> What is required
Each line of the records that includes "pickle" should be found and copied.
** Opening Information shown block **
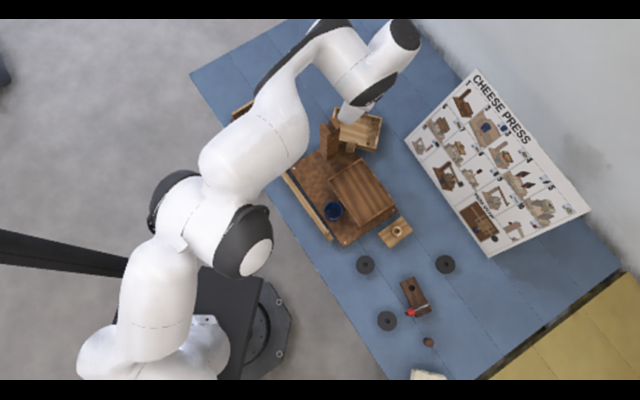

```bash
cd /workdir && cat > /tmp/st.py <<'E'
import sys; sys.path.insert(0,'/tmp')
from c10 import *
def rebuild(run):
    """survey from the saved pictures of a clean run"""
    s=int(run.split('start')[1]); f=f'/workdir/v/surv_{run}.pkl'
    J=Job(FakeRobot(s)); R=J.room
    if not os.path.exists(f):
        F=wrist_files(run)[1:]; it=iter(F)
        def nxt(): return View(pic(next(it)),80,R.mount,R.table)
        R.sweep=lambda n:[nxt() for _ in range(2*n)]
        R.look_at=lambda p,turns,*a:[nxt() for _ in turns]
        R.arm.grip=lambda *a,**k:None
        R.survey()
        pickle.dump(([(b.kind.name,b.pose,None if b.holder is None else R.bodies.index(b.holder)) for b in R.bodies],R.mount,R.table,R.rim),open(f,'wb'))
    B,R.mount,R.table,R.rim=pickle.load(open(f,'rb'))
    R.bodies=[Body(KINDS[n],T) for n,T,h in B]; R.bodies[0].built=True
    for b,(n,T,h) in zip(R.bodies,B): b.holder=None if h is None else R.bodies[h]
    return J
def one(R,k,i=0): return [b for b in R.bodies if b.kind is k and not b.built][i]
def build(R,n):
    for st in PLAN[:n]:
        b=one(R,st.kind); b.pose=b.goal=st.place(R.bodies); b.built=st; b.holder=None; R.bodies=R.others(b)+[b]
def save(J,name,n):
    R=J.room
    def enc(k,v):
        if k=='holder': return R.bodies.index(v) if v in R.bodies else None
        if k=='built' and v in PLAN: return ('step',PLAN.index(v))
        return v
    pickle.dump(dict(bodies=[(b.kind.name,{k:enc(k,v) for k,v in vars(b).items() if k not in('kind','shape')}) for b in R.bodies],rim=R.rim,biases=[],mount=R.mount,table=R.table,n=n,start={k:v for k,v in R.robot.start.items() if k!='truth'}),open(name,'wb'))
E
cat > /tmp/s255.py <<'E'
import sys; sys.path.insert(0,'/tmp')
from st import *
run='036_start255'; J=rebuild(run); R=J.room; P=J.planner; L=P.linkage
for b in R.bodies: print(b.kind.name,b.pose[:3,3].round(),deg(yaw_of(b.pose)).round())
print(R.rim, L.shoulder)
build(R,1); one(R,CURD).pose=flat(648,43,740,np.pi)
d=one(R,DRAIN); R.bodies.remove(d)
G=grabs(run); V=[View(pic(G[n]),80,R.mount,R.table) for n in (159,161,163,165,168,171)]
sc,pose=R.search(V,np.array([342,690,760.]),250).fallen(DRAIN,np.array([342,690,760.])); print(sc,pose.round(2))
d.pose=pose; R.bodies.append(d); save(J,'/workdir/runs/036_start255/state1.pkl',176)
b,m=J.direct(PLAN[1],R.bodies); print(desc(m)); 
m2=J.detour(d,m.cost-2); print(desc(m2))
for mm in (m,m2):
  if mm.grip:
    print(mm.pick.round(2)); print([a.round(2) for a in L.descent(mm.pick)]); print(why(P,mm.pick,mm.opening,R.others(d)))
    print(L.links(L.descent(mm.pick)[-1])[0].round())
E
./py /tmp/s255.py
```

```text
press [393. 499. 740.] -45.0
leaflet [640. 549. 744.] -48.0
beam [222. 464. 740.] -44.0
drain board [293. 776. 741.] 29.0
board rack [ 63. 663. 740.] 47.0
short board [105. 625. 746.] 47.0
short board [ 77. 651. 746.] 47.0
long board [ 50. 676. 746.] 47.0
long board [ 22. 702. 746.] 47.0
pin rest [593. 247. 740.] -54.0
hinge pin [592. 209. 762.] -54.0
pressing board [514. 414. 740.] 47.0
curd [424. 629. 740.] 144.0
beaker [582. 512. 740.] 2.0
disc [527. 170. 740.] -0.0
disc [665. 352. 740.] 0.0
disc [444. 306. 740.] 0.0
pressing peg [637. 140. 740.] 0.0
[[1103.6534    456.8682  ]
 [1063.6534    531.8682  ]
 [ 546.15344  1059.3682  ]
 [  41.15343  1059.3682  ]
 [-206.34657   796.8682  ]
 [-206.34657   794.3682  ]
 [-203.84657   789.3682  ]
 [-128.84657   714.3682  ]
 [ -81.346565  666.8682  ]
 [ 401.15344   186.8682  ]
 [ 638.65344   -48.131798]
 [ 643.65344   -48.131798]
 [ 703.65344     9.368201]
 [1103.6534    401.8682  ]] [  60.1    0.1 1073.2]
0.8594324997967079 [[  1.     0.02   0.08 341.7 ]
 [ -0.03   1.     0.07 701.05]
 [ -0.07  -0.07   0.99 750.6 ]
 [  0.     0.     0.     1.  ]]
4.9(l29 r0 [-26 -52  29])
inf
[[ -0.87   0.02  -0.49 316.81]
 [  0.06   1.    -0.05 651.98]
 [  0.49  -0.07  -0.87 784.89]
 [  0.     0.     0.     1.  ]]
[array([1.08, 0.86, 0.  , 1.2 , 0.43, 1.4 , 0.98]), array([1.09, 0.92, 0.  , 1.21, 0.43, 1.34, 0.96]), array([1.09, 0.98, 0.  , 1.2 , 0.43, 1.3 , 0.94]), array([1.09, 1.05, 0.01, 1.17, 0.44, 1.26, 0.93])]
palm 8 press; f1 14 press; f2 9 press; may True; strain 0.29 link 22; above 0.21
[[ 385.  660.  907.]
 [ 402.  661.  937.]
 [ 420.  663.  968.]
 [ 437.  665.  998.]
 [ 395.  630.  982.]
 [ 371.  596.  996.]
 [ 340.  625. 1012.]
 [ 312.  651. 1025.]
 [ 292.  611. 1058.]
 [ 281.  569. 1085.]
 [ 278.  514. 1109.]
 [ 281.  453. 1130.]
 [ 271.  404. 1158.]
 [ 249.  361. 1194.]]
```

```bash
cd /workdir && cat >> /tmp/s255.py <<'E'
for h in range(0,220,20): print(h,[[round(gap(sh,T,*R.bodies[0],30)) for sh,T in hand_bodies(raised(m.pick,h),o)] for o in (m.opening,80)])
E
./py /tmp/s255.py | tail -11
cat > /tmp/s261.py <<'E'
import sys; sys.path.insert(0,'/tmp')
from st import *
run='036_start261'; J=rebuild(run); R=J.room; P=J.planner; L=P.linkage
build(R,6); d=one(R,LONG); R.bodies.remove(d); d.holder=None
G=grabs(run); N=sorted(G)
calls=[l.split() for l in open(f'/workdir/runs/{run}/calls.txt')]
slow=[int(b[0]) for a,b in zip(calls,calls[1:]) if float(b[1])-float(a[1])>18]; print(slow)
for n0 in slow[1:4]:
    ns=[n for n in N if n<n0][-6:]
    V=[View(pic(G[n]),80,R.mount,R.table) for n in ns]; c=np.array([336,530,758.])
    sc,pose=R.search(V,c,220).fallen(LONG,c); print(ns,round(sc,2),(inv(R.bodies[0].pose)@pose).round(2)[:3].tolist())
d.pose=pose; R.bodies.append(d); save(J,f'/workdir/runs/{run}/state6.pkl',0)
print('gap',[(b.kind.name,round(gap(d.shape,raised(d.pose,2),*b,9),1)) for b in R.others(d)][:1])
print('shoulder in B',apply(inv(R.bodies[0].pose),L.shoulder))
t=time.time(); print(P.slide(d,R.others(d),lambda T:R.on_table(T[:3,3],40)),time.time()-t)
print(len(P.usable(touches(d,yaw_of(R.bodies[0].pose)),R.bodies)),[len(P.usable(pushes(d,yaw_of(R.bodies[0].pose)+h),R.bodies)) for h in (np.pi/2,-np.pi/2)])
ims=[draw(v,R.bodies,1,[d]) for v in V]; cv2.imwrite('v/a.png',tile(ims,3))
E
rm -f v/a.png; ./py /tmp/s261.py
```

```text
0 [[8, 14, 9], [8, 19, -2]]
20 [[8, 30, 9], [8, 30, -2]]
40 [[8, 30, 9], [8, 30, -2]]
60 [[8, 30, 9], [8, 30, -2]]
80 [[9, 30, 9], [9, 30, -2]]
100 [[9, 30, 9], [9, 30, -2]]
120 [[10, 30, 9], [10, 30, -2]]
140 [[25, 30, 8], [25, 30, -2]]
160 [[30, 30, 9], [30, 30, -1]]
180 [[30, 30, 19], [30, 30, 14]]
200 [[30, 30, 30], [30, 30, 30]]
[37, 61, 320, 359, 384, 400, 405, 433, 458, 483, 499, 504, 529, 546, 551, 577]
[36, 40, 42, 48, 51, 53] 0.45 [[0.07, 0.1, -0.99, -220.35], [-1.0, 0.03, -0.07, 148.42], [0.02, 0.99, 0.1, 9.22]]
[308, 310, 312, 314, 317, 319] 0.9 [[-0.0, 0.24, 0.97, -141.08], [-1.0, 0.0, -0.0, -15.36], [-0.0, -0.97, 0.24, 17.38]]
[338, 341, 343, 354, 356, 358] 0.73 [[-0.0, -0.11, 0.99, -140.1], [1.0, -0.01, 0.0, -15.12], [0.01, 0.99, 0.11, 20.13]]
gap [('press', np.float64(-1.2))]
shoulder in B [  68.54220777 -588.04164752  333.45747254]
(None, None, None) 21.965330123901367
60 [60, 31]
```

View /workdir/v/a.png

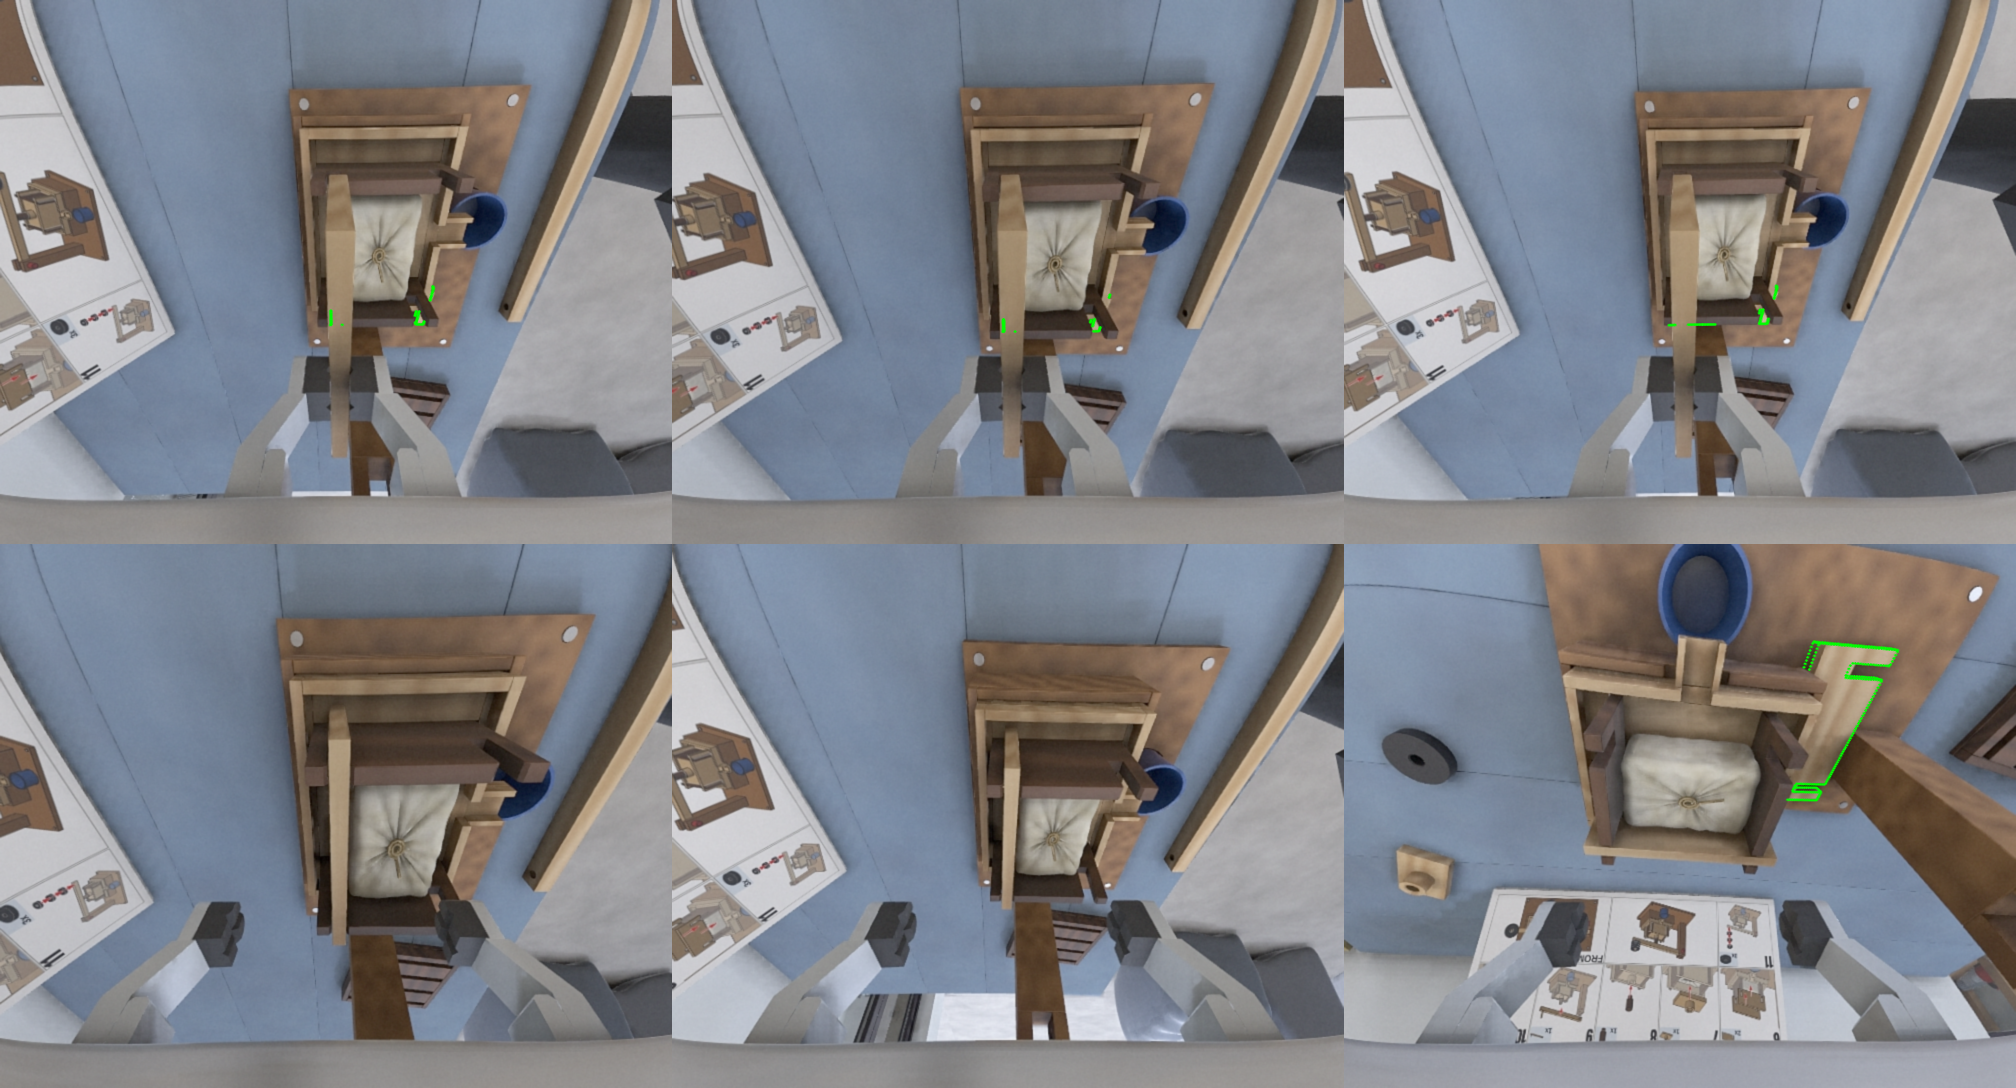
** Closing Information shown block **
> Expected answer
        pickle.dump(([(b.kind.name,b.pose,None if b.holder is None else R.bodies.index(b.holder)) for b in R.bodies],R.mount,R.table,R.rim),open(f,'wb'))
    B,R.mount,R.table,R.rim=pickle.load(open(f,'rb'))
    pickle.dump(dict(bodies=[(b.kind.name,{k:enc(k,v) for k,v in vars(b).items() if k not in('kind','shape')}) for b in R.bodies],rim=R.rim,biases=[],mount=R.mount,table=R.table,n=n,start={k:v for k,v in R.robot.start.items() if k!='truth'}),open(name,'wb'))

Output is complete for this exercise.